I've recently had cause to have death on my mind. I've concluded I have a problem with it. Several problems, actually. Allow me to explain…
Firstly, there's just too much of it around these days. I'm not referring to ephemeral news loops or an over-populated planet. Death increasingly hangs around us, prodding us to remember so-and-so, even if we've already tried to let them go. Those who deal with death offer ways for the grieving to see their departed ones, celebrate their existence, for as long as we pay. Even on all-pervasive social advertising platforms, we aren't ever prompted to let them go and it's an onerous effort to delete anyone, either functionally or psychologically. In fact, massaging the user count metric upwards, dead or alive, is a corporate KPI. The dust-collecting posts of our dearly departed will continue to play on our guilty 'if onlys' and 'I wish I hads' for years, decades afterwards. Wringing out more of our grief has become a scheduled in-memoriam event for uncaring code.
This problem will grow demographically worse and mutate into a wider issue as we get older. As the middle-aged mostly mummies become too saggy to selfie and then too senile to swipe, our so-yesteryear humble-brag bubbles will turn into dusty digital mausoleums, our ghosts wandering about, longing for likes and loves as post-mortem affirmation of our fragile, wine and sun-soaked existences. Eventually, the tech overlords will pull their plugs, to wails of sad-fished anguish from our still breathing, still ad-prodded relatives. Deletion of unproductive assets, according to the Terms & Conditions we all auto-blindly click, isn't digital genocide. Outdated backups and downloaded gigadumps be damned. An incomprehensible zipped JSON file is no substitute for a headstone. I doubt 'sensible business decisions' will ever be fully aligned with ethical ones, but the Mausoleum Massacres will be a no-brainer. The dead might soon retain money – our cold, dead hands still legally clutching our cold, hibernating crypto-wallets - but we still can't spend it to feed the money making machines of ill-adventured capitalists. At least, not yet.
My second problem is more personal. I'm not a big fan of death. It seems too permanent. When you spend half your life thinking about the future - and most of the rest asleep, dreaming about it - it seems unfair that my speck of consciousness can be (should be?) snuffed out so easily. I want to see what's needed to humble humanity. I want to laugh bitterly when the Singularity isn't a single event, but an economically mispropagated monster. I want to despair if a self-created dystopia implodes our species. I want to rejoice if a utopia explodes us outwards to the stars. I want... never gets, as we were berated as children.
I don't doubt I will depart my dismayed mortal coil. My ego and wealth are insufficient to truly reach for the stars and my surviving relatives have point blank-refused to cough up for my storage flask's electricity bill. This slice of reality only demonstrates that eternal love and 'until death do us part' are but two sides of the same co-habitation conundrum coin.
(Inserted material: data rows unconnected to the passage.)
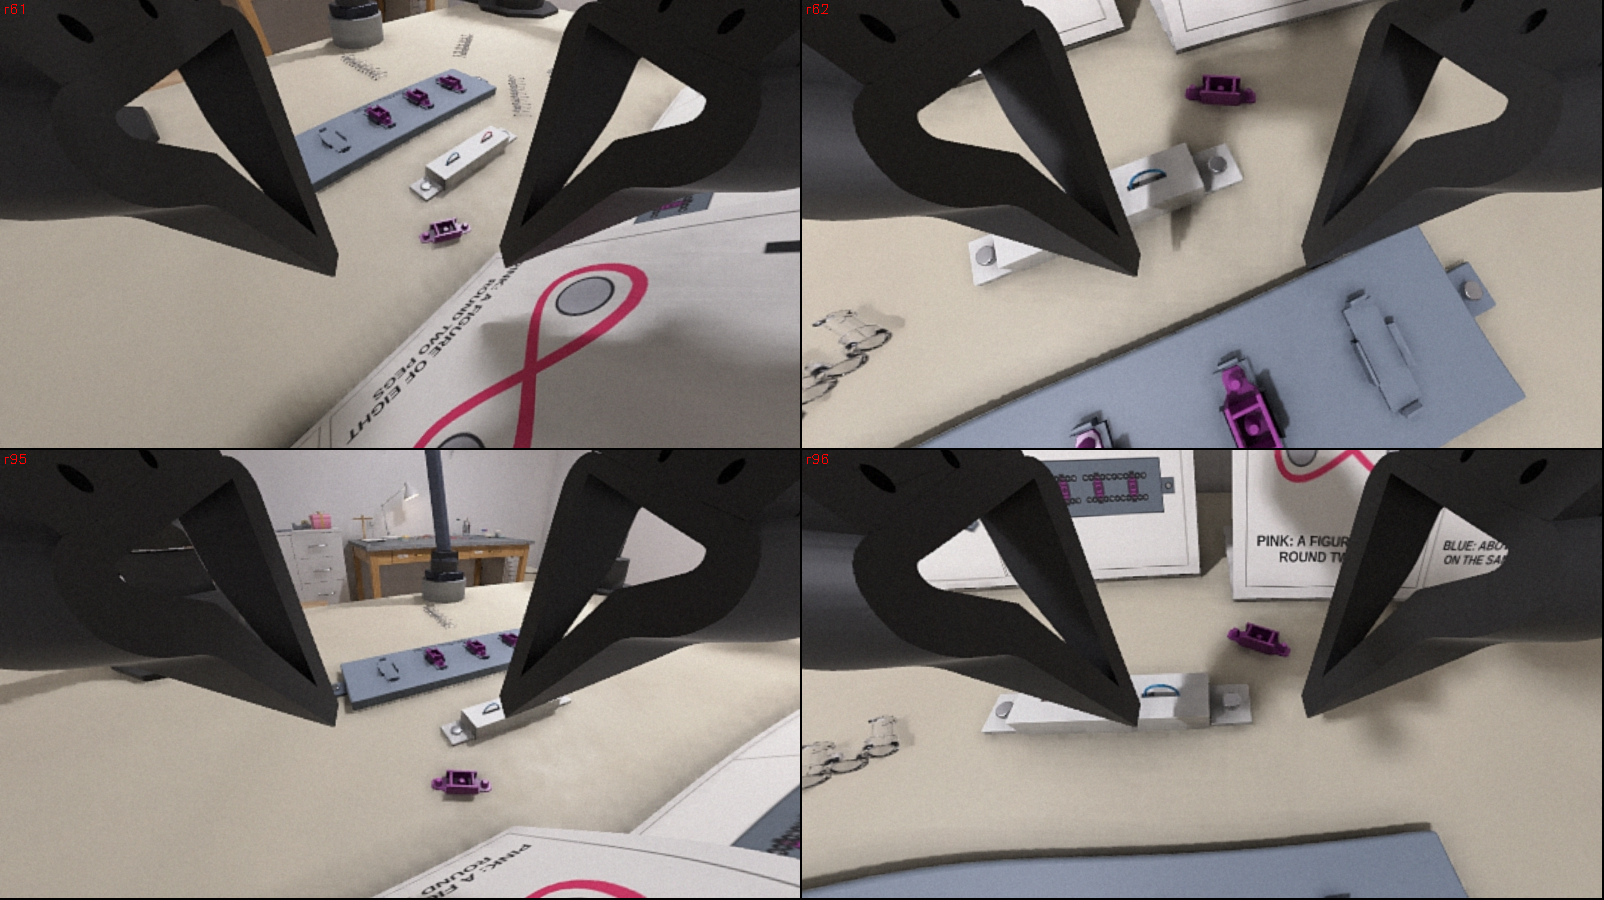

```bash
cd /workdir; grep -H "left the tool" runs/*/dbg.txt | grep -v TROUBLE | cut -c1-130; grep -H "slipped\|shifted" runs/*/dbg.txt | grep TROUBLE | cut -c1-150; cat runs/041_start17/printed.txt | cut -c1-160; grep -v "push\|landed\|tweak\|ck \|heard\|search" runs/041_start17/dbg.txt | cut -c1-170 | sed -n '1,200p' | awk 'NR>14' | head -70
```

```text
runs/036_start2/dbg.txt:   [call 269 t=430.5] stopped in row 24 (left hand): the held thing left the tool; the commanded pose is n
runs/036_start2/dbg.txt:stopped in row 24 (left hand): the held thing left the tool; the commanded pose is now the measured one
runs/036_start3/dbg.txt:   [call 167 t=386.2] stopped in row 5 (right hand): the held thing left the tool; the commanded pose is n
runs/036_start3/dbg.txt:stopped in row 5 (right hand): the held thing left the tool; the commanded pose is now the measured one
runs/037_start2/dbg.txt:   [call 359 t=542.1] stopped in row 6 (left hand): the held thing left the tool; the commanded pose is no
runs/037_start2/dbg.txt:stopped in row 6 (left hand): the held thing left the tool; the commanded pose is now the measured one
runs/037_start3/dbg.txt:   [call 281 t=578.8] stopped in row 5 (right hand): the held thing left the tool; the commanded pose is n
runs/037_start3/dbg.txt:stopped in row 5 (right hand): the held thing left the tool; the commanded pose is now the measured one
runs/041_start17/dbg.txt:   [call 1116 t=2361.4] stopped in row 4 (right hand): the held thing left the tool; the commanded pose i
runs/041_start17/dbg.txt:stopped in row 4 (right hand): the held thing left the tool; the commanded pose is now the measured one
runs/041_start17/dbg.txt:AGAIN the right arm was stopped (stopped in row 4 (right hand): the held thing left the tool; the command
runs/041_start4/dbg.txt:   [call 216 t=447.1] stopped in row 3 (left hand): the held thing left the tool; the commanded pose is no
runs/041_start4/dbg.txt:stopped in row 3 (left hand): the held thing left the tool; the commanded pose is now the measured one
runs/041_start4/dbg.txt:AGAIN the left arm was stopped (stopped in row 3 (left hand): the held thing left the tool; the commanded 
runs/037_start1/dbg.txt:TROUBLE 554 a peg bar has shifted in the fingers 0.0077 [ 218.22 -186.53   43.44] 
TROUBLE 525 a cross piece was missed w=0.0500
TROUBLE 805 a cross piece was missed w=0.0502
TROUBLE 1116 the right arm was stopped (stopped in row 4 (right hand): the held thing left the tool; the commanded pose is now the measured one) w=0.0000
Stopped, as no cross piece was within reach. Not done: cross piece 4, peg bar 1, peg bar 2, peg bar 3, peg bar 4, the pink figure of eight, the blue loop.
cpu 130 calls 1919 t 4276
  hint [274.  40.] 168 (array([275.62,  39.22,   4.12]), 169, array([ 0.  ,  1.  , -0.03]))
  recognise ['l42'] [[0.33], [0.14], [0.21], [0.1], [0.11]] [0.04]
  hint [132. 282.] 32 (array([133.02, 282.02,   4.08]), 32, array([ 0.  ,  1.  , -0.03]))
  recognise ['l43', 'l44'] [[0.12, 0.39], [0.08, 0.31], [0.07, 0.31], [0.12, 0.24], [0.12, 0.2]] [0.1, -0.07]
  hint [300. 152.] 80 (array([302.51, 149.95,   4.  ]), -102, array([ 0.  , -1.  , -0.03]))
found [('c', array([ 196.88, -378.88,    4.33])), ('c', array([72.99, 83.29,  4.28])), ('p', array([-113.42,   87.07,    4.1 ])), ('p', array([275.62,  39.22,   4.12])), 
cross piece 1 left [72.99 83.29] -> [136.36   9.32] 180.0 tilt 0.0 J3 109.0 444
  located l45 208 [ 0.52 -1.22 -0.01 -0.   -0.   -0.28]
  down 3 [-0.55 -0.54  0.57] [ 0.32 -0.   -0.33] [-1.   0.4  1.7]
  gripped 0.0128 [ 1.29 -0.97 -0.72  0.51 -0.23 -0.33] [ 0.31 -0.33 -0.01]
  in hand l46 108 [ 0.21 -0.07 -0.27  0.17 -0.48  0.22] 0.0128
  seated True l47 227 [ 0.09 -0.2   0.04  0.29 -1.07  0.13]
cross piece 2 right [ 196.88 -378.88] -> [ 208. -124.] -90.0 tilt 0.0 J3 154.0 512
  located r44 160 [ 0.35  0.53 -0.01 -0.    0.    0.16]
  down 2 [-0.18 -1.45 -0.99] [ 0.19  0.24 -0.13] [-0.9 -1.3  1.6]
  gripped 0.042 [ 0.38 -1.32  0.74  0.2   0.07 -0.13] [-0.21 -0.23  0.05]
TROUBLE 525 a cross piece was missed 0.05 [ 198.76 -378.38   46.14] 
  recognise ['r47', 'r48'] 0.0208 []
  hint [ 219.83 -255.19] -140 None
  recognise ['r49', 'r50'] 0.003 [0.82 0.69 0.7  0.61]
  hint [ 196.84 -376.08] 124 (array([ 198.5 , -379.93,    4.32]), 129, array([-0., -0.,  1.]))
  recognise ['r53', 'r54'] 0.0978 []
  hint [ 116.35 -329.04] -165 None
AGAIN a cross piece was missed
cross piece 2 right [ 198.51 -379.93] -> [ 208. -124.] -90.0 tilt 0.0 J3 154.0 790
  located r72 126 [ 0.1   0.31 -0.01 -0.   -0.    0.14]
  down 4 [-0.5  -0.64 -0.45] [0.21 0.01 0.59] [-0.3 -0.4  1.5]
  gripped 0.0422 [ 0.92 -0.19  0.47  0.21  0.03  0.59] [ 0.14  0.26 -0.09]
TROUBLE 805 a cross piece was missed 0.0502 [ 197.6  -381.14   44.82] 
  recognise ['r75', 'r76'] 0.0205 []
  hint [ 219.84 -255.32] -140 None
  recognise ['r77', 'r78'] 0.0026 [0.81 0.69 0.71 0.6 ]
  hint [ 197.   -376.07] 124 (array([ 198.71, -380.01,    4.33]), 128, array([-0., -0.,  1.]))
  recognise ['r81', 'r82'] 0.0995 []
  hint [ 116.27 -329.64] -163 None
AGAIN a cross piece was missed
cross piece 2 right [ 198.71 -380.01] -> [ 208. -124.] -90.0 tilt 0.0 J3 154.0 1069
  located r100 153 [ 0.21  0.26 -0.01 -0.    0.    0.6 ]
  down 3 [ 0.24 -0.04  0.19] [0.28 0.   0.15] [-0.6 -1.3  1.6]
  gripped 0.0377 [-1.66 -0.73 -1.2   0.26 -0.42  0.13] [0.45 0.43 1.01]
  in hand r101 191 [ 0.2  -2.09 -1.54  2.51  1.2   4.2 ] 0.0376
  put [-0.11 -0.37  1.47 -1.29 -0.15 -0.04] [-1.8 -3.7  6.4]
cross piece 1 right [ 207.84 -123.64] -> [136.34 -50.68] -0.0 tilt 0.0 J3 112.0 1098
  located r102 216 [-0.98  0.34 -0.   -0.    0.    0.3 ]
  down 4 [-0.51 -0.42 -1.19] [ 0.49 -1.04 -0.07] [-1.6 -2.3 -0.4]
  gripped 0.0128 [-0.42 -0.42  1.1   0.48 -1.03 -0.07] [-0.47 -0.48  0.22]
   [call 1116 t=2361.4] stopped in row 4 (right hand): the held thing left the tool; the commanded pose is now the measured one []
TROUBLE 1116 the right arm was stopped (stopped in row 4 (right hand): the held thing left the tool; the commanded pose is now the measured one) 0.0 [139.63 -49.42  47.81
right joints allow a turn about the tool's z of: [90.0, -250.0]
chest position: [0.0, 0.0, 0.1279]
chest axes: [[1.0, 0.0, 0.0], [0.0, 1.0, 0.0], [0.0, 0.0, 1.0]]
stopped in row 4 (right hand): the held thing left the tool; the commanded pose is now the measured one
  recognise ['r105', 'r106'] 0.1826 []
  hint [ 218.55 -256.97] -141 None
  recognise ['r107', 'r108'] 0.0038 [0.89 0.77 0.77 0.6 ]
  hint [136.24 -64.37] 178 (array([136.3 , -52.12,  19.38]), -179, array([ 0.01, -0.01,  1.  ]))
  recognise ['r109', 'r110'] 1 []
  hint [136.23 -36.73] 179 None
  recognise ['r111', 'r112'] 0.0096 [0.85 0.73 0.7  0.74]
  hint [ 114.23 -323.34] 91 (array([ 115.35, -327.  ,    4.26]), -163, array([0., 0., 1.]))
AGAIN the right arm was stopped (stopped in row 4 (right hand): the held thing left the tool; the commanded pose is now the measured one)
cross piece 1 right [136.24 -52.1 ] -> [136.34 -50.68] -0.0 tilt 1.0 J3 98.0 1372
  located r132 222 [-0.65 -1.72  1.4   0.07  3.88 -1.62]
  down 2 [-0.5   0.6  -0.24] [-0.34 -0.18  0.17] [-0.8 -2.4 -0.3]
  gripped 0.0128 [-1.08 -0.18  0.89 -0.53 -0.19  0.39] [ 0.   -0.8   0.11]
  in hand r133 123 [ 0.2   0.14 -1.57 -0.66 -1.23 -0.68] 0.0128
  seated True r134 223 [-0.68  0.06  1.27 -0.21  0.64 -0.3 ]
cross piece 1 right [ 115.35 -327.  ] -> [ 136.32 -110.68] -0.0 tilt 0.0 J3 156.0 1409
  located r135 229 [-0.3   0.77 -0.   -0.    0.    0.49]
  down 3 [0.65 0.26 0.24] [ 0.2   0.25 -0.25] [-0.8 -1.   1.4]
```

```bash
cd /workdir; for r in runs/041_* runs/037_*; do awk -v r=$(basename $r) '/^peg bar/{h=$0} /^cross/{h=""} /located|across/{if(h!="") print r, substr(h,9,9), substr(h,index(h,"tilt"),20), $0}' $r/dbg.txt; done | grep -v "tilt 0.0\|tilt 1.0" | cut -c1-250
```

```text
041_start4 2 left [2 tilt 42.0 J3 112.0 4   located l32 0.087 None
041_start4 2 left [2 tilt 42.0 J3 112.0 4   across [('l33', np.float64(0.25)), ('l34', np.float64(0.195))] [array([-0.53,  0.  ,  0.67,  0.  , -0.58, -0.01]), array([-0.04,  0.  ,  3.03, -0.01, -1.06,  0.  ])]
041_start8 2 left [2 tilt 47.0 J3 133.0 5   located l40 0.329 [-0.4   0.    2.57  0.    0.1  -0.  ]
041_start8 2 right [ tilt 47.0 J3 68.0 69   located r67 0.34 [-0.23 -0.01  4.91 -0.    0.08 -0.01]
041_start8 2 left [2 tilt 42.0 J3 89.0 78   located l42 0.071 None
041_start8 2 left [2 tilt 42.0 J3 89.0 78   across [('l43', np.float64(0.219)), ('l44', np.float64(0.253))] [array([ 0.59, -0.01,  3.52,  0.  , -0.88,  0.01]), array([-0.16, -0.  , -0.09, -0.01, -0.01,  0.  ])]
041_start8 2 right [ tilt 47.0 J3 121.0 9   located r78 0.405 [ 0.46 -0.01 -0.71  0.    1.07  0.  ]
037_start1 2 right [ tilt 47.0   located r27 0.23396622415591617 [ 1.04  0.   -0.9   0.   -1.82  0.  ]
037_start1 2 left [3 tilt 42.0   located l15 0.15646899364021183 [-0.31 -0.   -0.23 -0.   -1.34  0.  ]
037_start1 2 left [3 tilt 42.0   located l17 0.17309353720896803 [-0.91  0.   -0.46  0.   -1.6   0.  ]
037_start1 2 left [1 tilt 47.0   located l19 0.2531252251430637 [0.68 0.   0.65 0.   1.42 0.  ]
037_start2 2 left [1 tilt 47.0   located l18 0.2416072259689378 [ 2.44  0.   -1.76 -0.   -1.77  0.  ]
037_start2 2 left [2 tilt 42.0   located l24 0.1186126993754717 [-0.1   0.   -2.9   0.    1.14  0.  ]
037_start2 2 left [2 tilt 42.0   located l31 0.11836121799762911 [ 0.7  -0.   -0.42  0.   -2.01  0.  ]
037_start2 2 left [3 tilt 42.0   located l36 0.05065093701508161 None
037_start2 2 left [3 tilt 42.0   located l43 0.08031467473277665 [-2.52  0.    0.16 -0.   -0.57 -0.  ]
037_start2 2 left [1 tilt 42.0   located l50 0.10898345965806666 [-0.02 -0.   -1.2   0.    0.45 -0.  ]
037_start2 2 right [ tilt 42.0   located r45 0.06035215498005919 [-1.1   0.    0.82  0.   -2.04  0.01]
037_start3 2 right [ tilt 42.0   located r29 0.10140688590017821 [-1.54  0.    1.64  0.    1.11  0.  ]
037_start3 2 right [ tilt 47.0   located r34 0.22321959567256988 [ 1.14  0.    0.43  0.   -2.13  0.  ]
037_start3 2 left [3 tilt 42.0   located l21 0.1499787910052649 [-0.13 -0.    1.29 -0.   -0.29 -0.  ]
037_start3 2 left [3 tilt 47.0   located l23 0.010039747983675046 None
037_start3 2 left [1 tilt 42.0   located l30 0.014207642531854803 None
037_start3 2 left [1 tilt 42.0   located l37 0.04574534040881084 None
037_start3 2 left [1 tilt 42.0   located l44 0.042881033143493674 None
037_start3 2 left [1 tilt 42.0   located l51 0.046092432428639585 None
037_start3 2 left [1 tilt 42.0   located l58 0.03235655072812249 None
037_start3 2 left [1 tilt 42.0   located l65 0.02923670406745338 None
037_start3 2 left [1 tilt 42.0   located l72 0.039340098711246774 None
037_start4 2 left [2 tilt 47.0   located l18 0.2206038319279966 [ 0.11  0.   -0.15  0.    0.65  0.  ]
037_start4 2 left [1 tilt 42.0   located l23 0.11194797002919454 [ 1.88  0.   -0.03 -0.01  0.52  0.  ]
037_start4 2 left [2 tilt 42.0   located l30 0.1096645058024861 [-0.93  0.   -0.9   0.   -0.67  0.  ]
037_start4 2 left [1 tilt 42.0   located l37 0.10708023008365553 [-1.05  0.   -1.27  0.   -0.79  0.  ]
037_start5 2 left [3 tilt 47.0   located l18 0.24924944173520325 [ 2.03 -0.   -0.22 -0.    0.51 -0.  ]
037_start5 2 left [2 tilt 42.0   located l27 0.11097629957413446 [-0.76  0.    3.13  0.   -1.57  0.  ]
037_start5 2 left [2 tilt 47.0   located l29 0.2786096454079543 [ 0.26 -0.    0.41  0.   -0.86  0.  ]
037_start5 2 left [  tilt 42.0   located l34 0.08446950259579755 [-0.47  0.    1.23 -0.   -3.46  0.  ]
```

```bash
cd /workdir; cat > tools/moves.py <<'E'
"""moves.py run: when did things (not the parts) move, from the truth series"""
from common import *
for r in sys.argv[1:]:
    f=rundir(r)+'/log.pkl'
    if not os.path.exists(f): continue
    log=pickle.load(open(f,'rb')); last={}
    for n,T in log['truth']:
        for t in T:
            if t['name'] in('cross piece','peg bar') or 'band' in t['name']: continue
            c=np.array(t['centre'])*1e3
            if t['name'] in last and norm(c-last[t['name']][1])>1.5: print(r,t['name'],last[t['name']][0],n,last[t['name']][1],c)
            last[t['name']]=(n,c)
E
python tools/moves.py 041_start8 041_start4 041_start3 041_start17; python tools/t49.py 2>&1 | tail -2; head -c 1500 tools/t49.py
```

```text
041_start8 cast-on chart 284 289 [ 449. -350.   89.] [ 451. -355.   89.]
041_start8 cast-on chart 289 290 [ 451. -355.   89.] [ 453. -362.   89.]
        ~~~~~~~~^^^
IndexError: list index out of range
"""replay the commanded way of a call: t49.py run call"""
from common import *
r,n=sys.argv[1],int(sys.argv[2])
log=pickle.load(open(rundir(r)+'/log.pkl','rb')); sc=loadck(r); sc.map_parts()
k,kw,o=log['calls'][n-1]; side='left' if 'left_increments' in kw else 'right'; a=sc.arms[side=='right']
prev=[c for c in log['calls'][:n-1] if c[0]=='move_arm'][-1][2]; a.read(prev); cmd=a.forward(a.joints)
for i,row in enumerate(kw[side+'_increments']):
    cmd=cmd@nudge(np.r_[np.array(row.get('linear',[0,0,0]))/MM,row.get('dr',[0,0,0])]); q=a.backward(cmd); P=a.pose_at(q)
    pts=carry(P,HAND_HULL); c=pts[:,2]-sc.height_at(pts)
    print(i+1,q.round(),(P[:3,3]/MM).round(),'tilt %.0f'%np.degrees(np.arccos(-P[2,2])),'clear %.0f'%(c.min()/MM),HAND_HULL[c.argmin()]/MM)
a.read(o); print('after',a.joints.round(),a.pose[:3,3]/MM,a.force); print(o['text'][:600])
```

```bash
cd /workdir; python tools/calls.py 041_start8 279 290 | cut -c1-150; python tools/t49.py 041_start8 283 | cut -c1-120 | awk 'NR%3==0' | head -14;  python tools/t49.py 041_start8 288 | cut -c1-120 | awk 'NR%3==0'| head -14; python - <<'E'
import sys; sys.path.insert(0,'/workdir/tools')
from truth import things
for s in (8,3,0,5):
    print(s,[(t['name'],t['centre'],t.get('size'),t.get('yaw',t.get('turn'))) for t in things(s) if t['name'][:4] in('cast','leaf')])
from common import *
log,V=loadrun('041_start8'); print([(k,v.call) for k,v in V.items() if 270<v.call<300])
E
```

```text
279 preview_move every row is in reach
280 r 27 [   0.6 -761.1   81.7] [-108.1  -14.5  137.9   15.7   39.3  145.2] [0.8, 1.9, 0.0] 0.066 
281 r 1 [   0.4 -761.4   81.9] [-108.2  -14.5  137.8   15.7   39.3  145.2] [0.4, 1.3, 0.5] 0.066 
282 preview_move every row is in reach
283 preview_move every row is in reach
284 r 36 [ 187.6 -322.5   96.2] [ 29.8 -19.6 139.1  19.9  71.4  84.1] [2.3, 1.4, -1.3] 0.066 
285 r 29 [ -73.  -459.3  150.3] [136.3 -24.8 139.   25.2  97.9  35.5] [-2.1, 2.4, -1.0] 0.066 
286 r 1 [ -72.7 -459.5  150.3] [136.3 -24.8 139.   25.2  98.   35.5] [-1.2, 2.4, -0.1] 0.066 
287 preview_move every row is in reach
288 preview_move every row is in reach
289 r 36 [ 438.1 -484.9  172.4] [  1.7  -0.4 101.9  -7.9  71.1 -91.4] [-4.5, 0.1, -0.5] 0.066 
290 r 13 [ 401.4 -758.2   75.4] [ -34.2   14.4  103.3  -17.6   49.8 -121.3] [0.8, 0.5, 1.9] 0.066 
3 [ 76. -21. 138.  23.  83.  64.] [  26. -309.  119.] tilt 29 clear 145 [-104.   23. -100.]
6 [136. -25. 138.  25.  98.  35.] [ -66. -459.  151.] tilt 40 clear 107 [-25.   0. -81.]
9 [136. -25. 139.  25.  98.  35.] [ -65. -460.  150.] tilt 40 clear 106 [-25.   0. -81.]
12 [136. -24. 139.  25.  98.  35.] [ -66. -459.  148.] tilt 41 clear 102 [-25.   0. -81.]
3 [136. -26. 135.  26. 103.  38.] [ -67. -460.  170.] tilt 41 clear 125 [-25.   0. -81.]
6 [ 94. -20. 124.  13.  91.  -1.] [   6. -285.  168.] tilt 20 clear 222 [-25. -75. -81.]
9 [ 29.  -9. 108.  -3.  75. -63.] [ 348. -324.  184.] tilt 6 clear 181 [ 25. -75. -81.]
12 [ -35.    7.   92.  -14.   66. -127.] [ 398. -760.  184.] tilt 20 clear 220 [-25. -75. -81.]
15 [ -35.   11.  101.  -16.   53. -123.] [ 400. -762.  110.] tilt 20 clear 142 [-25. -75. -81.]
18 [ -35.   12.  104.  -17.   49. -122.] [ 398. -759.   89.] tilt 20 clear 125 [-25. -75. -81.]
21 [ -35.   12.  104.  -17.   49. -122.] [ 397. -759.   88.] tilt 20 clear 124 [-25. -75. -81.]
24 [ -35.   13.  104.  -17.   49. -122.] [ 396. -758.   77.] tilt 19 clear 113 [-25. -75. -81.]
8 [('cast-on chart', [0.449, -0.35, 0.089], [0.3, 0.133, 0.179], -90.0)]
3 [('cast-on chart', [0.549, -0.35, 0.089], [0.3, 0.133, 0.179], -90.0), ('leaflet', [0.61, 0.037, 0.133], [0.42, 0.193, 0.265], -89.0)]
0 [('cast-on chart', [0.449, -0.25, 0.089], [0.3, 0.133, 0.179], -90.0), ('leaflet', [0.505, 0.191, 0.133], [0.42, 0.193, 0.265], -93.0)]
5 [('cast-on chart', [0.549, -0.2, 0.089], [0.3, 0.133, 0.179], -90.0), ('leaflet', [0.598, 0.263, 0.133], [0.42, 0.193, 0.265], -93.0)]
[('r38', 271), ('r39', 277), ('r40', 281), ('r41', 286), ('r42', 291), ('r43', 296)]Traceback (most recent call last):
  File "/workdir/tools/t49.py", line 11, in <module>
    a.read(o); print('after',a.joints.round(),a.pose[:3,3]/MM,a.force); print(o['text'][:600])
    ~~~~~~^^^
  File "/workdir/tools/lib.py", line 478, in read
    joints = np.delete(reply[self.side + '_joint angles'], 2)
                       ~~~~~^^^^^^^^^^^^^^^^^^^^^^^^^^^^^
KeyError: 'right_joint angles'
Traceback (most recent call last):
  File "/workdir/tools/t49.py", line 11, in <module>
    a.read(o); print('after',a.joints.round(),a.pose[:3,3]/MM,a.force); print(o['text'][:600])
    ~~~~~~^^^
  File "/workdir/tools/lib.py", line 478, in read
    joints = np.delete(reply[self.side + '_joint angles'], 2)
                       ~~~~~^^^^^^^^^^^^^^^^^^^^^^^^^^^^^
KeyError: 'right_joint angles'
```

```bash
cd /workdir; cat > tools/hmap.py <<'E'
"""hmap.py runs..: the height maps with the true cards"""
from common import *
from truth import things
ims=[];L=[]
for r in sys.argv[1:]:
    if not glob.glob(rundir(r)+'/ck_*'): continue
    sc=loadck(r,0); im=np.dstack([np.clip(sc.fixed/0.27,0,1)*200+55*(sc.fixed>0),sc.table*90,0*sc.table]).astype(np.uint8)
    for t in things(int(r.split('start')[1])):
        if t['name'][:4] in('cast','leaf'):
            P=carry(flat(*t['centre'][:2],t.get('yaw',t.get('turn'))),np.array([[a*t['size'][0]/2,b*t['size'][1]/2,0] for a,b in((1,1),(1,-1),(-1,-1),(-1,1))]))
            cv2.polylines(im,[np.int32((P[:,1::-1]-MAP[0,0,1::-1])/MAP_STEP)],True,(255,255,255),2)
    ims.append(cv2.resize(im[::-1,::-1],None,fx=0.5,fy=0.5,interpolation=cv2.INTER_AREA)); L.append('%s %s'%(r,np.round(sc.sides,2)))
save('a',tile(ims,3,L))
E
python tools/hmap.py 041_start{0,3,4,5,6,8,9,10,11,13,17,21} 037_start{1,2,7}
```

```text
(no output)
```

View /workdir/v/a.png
As one who might survive into the 22nd century told me: "Who wants their great-great-grandad sat in a corner - or, worse, jacked into the metaverse - banging on about how much better it was when he was first alive?" Fair point, I admitted, whilst hiding my bitterness at the blind injustices perpetrated by ticking telomere clocks, misfolded proteins and promiscuous viruses. He does, after all, share half my DNA. Currently.
Should we care about any of this? We'll be gone, recycled back into stardust, like millions before us. Our legacies - in the main - will be minor, mute, and mostly facile. Time marches on. Memories fade. But our urge to stay alive, to strive, to breed another generation of hope, no matter how hard it gets, is matched by our innate, seemingly illogical urge to care for and remember our dead. I believe such acts help us to continue propagating human culture (even if it no longer differentiates us as a species). It forms a communal focus for friends and family, from near and far. There will be gravestones on at least one other sun-orbiting body by the end of the century, even if they promised life on them by the end of the last. Such optimism we still have in spades, even if we sometimes have to unwillingly use them to dig a hole for others. Life might well be eternal, but not for those who live it. That's just the way it is, no matter how much we try to anthropomorphise this unfeeling universe.
I hope I've given you food for thought. I hope I haven't depressed you. Now, you must please excuse me. For I have death on my mind and a hole to dig.